Em quaisquer circunstâncias, qualquer Cidadão ou qualquer Cidadã, nunca deverá dispensar-se de querer deixar um seu testemunho. Por mim – já o disse e repito-o – não aceito prescindir de pronunciar-me mesmo à míngua do saber e da autoridade que penso serem necessárias para alcançar uma exposição bem elaborada e, por igual, minimamente convincente. Em boa verdade, caso optasse por coibir-me, então, isso sim, ficaria prisioneiro duma má consciência.

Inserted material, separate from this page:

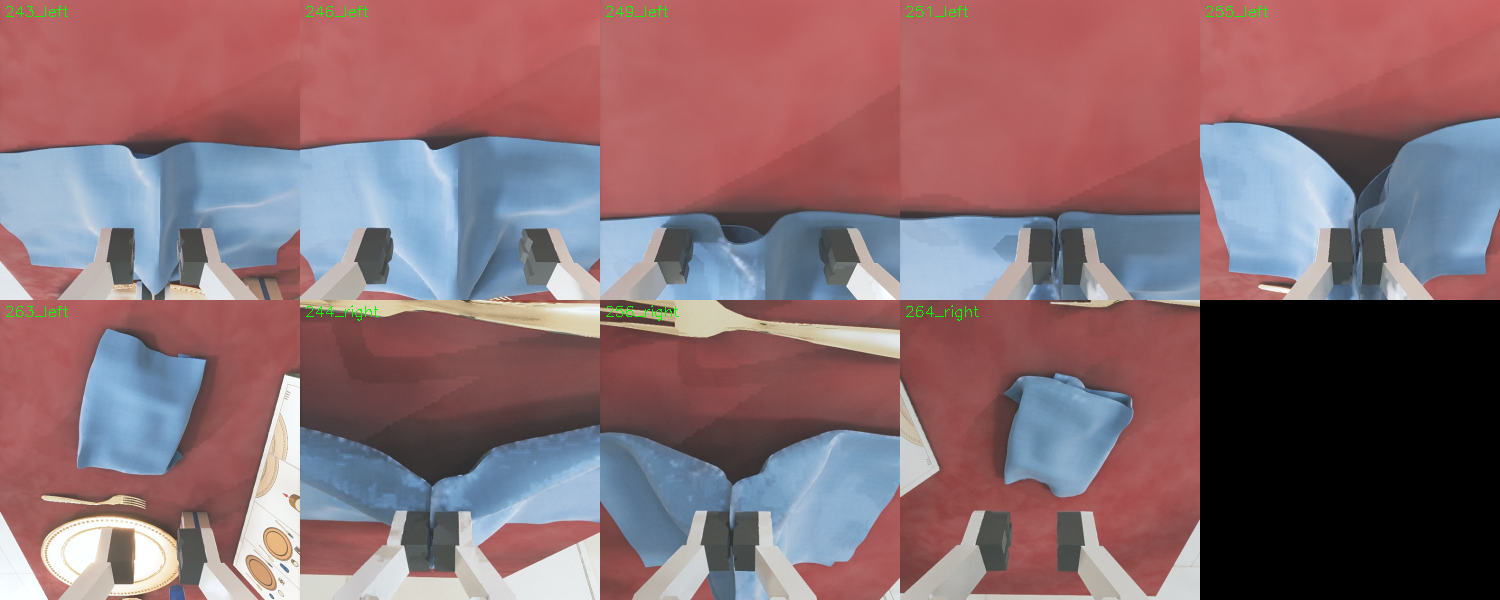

Com efeito, face ao que leio, ouço e vejo tenho de concluir que a Nacionalidade portuguesa, mais outra vez, não caminha nada bem. Perante esta conclusão é obrigatório recusar o cenário à vista. Como tal, sinto-me com a motivação suficiente para ter de interrogar-me sobre que razão plausível terá a força bastante para continuar a impor-me um silêncio verdadeiramente inapropriado. Embora não haja Democracia, há liberdade e isso permite poder quebrar-se o silêncio. Se há liberdade não vejo razão para não aproveitá-la mesmo que, a seu par, saiba que a Democracia em uso, com o seu cariz perverso duma máquina demolidora e trituradora das vontades individuais, essa pseudodemocracia, manipulada pela força coligada das elites político-partidárias parlamentares, bem sabido, irá ficar a rir-se de quanto dela e deles poder dizer.
A Democracia devia oferecer as maiores facilidades à exposição pública das opiniões dos cidadãos inclusive deveria incentivá-las tal como, sobretudo, devia permanecer de portas bem abertas e com a funcionalidade mais apropriada para receber quem quisesse abalançar-se a uma participação cívica activa, a política inclusive, tudo a par, nada mais desejável, dela própria – essa Democracia – dever sentir-se obrigada a manifestar a sua exemplaridade, em público e em raso, por intermédio das suas figuras cívicas mais representativas e, como tal, as mais susceptíveis de causarem um apelo forte no sentido e no incentivo da promoção duma cidadania muito participada e duma ética cívica aprimorada. Assim, por um dever cívico de base, aqueles outros portugueses apontados como sendo os de maior projecção pública e com o magistério político mais influente – de quem deveria e teria de esperar-se inteligência, honestidade, cultura e respeitabilidade – deveriam mostrar que, quando usam as facilidades concedidas por um desejável regime democrático, não estão, por força de conveniências próprias, objectivos estritamente partidários, entendimentos iniciáticos ou interesses alienígenos a abrir as portas ao descrédito institucional e, em principal, a uma viciação irreparável dum espírito de cidadania responsável.


Enfim, por força das más práticas políticas e, também, por força dos exemplos comportamentais mais reprováveis é que são lançadas sobre a massa populacional anónima as motivações bastantes para a eclosão subsequente dum clima de incredibilidade desastrosa, de pessimismo indesejável e dum desanimo muito desgastante face à defesa da causa pública, por desígnio, à das instituições da República e dos respectivos Órgãos de Soberania.


Ousados, em excesso, na irreflexão das suas diatribes políticas, no nepotismo utilizado, no autoritarismo praticado, nas desonestidades consentidas e nas arbitrariedades cometidas – isso está bem patente aos olhos do público – muitos homens de Estado, para conseguirem justificar-se já só podem contar com aprovação cega, facultada a todo o momento, não só pelos seus círculos partidários de aduladores mas, também, pela venalidade de certa comunicação social. Assim, deste modo, permitem-se viver sem ter de dar atenção, muito menos dar ouvidos a quem, outros, possam dizer-lhes que, afinal, vão nus.